What It Means to Be Great

Horace Dediu: Looking at new features like 3D Touch, Live Photos, and better cameras, one can observe how easily acceptable and desirable they are to those who first see them. As were Siri, FaceTime, Touch ID and iCloud, making something meaningfully better is a sign of sustaining innovation which does not over-serve. Paradoxically, the improvements…

Horace Dediu:

Looking at new features like 3D Touch, Live Photos, and better cameras, one can observe how easily acceptable and desirable they are to those who first see them. As were Siri, FaceTime, Touch ID and iCloud, making something meaningfully better is a sign of sustaining innovation which does not over-serve.

Paradoxically, the improvements are not usually things that users ask for. Surveys always show that consumers want “better battery life” or a “bigger screen” but delivering something else entirely which nevertheless leads to mass adoption shows an uncanny insight into what really matters.

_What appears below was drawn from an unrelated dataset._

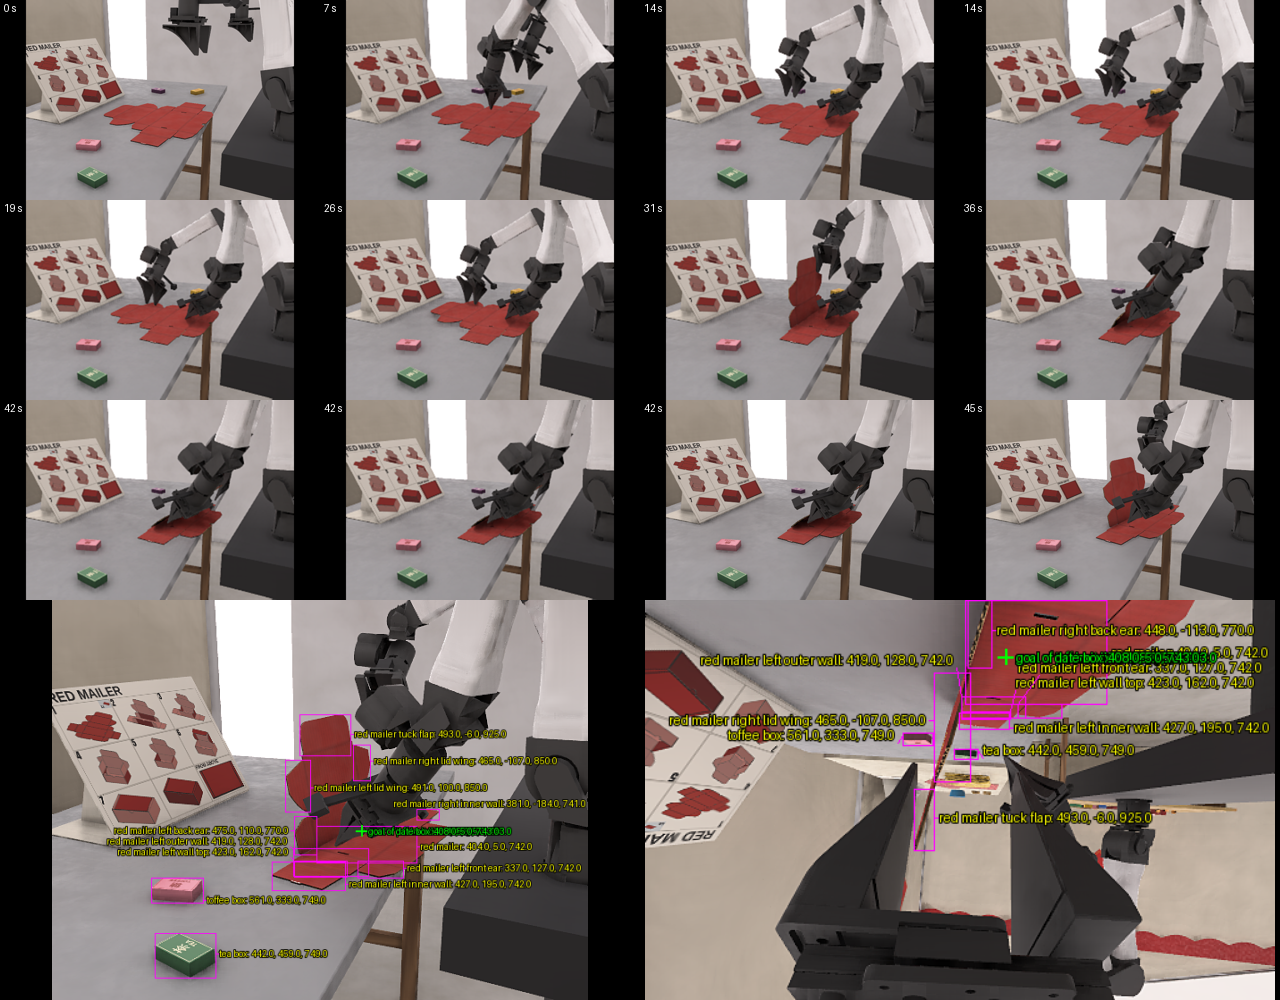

I love this passage from Dediu. Coincidentally, the Evening Standard had an interview with Apple SVP Eddy Cue, in which he said something very similar:

Can customer feedback be something of a minefield? “There are things people can tell us and there are things they can’t,” he continues. “Both are really important but one of the dangers is to only do things people tell you to do. You would never do [new iPhone features] Live Photos or 3D Touch if you only listened to people. To innovate you have to look beyond. We used to say that we get paid to look around corners.”

It reminds me of a story I heard in college about cars in the 1950s. (You know, the cars with the big fins on the back.) The parable told was that the big car companies asked people what they wanted in a car, and cars kept getting more and more boring. Then they started asking people what their neighbors would want in a car, and people said things like: “Oh he’d want something crazy with wings, and bubbles, something like a jet.” And thus they made cars with tail fins, and people loved them.

It’s an adaptation of this Henry Ford quote:

If I had asked people what they wanted, they would have said faster horses.

We are often the worst judges at what we truly want. We would all love better battery life, but very few us would be compelled to go spend another $400 for better battery life.